San Leon Energy expects its new export route in Nigeria to be commissioned in May, following a week where force majeure was declared on its current shared pipeline.
The alternative crude oil evacuation and storage system (ACOES) will allow oil from OML 18 to be carried to the sea, where it will be loaded on to a dedicated floating storage and offloading (FSO) vessel, ELI Akaso.
The licence currently exports via the Aiteo Group’s Nembe Creek Trunk Line (NCTL). Force majeure was declared on the link on January 20 by Shell Petroleum Development Co. (SPDC), in line with statements from Aiteo.
“The operation of ACOES is expected to be a major catalyst for the success of OML 18. We have long described the challenges to pipeline losses and downtime on the existing NCTL pipeline and ACOES is expected to reduce both significantly,” said San Leon’s CEO Oisin Fanning.
The ELI Akaso is expected to arrive at Bonny port shortly, the company said. Energy Link Infrastructure (ELI) has told Eroton Exploration and Production, the operator of the licence, that mobilisation to the site should occur in February.

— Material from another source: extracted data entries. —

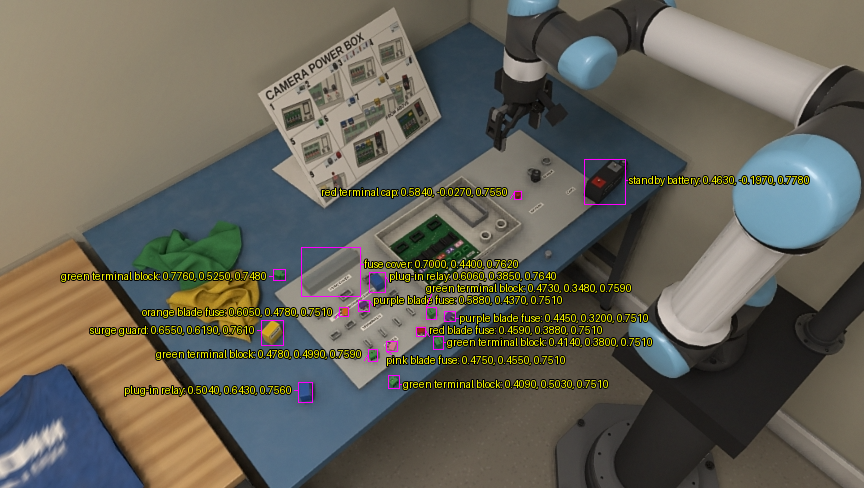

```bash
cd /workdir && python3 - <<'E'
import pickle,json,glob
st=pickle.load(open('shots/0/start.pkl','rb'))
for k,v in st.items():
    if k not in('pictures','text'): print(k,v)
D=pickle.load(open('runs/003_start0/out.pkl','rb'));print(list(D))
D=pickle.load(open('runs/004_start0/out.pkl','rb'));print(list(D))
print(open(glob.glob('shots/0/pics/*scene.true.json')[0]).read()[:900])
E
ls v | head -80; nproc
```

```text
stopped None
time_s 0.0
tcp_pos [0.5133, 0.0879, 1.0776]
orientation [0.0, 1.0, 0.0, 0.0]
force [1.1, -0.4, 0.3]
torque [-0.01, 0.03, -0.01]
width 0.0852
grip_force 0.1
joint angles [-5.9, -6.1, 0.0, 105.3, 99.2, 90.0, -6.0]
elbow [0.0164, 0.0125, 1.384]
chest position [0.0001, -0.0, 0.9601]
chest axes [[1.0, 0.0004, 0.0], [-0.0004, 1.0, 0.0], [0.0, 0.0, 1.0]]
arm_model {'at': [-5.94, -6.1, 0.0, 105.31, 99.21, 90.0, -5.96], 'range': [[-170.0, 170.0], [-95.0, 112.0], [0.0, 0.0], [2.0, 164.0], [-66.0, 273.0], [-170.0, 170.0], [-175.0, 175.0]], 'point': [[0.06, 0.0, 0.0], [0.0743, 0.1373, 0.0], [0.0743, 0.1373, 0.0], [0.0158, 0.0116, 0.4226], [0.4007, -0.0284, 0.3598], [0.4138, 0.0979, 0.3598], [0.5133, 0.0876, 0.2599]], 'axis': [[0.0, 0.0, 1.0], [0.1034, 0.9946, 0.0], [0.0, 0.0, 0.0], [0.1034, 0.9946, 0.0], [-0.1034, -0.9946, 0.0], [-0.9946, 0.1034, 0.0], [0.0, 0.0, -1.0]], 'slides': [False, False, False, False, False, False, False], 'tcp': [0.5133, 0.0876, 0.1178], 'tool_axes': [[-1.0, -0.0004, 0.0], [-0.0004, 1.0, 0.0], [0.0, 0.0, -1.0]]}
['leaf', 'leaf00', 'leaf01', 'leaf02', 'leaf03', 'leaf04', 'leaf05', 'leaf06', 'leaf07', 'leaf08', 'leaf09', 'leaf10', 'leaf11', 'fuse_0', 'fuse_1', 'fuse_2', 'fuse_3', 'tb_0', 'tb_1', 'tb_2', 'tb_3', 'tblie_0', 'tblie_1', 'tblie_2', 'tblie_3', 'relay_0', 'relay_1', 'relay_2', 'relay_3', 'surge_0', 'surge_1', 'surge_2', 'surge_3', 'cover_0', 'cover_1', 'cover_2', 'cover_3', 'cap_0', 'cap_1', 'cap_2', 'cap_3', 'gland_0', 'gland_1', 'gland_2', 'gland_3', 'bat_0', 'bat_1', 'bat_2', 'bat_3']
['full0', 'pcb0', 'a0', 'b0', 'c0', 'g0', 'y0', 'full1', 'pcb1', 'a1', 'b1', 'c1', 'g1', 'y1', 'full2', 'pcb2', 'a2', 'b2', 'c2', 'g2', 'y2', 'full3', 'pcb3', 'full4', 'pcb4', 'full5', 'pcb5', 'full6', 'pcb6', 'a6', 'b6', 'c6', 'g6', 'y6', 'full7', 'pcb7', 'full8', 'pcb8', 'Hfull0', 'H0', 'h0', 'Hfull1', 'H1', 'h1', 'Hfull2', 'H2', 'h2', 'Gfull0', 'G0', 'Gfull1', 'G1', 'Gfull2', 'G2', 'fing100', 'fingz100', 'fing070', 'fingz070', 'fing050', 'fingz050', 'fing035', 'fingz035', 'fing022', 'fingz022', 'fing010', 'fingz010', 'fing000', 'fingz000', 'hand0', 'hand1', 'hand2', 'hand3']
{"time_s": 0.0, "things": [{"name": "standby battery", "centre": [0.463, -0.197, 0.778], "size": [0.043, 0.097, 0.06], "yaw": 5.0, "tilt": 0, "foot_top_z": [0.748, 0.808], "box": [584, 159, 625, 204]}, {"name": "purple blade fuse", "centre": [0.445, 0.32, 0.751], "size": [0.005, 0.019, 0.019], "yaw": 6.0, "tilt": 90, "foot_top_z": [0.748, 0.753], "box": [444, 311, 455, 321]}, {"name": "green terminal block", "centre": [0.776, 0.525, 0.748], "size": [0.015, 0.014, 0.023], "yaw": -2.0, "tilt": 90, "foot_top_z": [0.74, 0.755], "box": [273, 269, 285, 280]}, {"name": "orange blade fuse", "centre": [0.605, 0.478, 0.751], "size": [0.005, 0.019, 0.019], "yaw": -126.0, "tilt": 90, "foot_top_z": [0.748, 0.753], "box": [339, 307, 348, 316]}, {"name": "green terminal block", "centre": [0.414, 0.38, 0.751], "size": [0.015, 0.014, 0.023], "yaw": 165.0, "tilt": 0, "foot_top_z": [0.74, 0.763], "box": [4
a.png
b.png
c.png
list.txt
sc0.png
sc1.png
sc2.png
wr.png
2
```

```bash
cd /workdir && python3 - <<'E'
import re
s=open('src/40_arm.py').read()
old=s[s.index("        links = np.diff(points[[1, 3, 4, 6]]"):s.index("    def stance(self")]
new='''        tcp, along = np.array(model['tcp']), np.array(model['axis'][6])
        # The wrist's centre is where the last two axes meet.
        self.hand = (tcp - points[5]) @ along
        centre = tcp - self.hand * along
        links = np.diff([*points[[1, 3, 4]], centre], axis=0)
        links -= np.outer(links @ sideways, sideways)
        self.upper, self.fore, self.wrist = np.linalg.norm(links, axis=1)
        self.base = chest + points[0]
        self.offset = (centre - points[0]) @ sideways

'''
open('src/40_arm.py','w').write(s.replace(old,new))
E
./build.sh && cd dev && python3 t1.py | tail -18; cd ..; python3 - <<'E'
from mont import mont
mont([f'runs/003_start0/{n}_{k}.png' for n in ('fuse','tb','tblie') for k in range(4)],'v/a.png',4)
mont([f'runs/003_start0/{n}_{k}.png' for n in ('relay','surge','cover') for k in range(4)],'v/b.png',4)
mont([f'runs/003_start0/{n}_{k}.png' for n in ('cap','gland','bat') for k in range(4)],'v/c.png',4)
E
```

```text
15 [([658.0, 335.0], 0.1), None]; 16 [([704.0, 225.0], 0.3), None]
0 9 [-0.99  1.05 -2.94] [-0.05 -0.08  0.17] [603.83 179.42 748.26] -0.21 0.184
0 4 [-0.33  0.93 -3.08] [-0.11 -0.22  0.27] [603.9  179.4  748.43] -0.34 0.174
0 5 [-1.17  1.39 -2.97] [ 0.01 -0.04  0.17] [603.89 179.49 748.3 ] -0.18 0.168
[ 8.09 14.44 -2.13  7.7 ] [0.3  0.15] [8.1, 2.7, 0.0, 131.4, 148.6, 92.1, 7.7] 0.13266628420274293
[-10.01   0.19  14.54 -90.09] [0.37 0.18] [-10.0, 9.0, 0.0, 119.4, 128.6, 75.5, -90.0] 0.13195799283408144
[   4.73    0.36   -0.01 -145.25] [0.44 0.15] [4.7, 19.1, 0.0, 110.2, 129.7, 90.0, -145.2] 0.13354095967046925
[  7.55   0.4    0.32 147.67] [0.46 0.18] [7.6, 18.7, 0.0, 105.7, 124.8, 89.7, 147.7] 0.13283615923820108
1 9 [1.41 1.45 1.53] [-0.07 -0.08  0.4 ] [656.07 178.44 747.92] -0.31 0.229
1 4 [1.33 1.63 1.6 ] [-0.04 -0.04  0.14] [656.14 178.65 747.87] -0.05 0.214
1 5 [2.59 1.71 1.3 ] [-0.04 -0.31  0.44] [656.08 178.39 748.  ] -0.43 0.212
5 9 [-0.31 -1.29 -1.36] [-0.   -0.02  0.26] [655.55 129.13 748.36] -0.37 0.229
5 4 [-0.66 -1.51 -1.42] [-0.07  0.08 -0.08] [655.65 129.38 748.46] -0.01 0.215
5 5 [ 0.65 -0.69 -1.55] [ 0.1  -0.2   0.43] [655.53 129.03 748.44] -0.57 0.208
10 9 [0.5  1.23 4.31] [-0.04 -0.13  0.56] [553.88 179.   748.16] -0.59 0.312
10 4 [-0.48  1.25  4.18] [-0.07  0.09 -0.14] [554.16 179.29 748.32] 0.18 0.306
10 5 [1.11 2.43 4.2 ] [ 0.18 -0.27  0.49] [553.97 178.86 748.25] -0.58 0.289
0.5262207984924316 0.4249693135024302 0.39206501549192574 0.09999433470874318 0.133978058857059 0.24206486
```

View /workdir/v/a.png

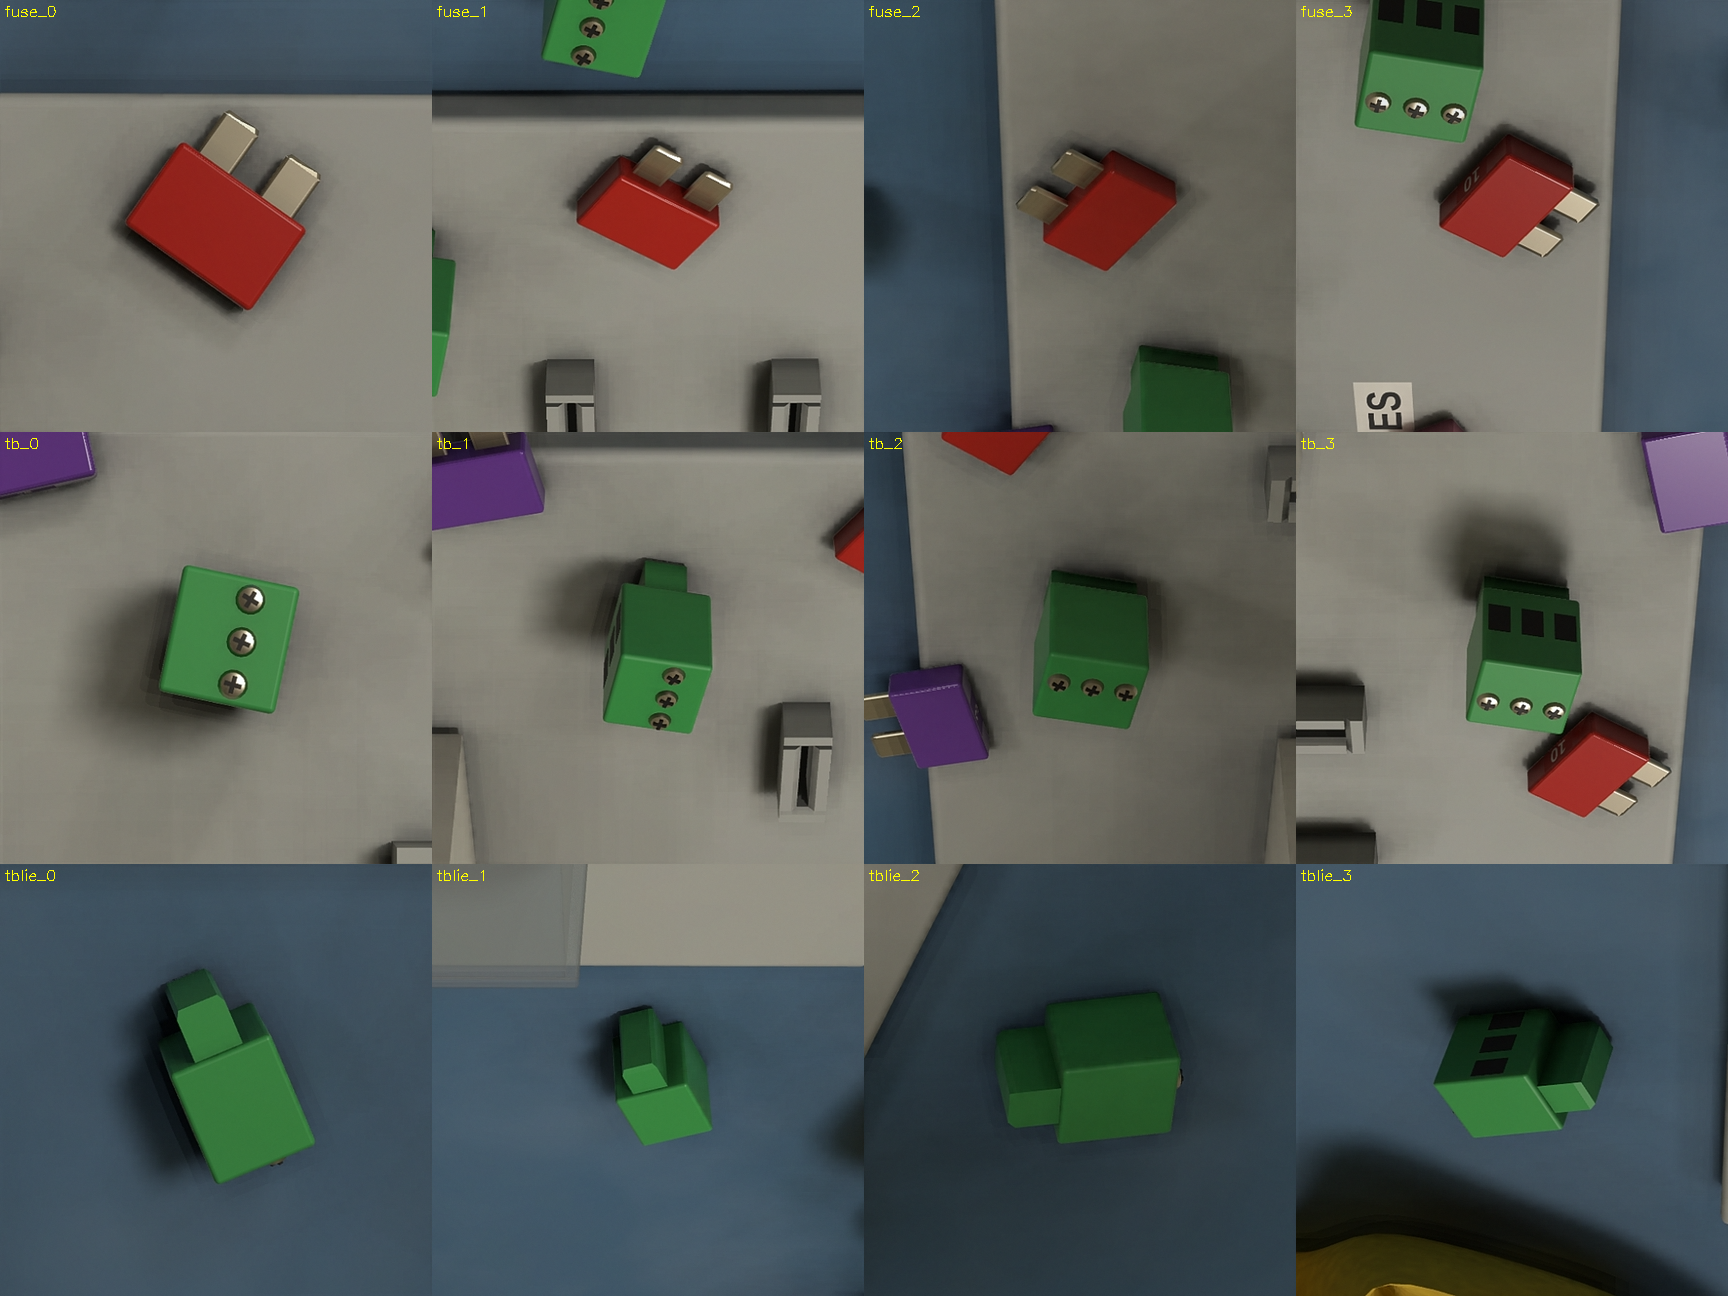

In March, installation and completion of the Cawthorne 2 and 3 pig launcher and receiver platforms will be carried out, with pipe laying completion and commissioning of the ACOES in May.
ELI is handling both the financing and construction of the ACOES.
During the first half of 2019, San Leon reported that problems on the NCTL were the prime reason behind a 15,000 barrel per day difference between gross production and sales oil. The company has also said this new export route will allow it to improve well uptime.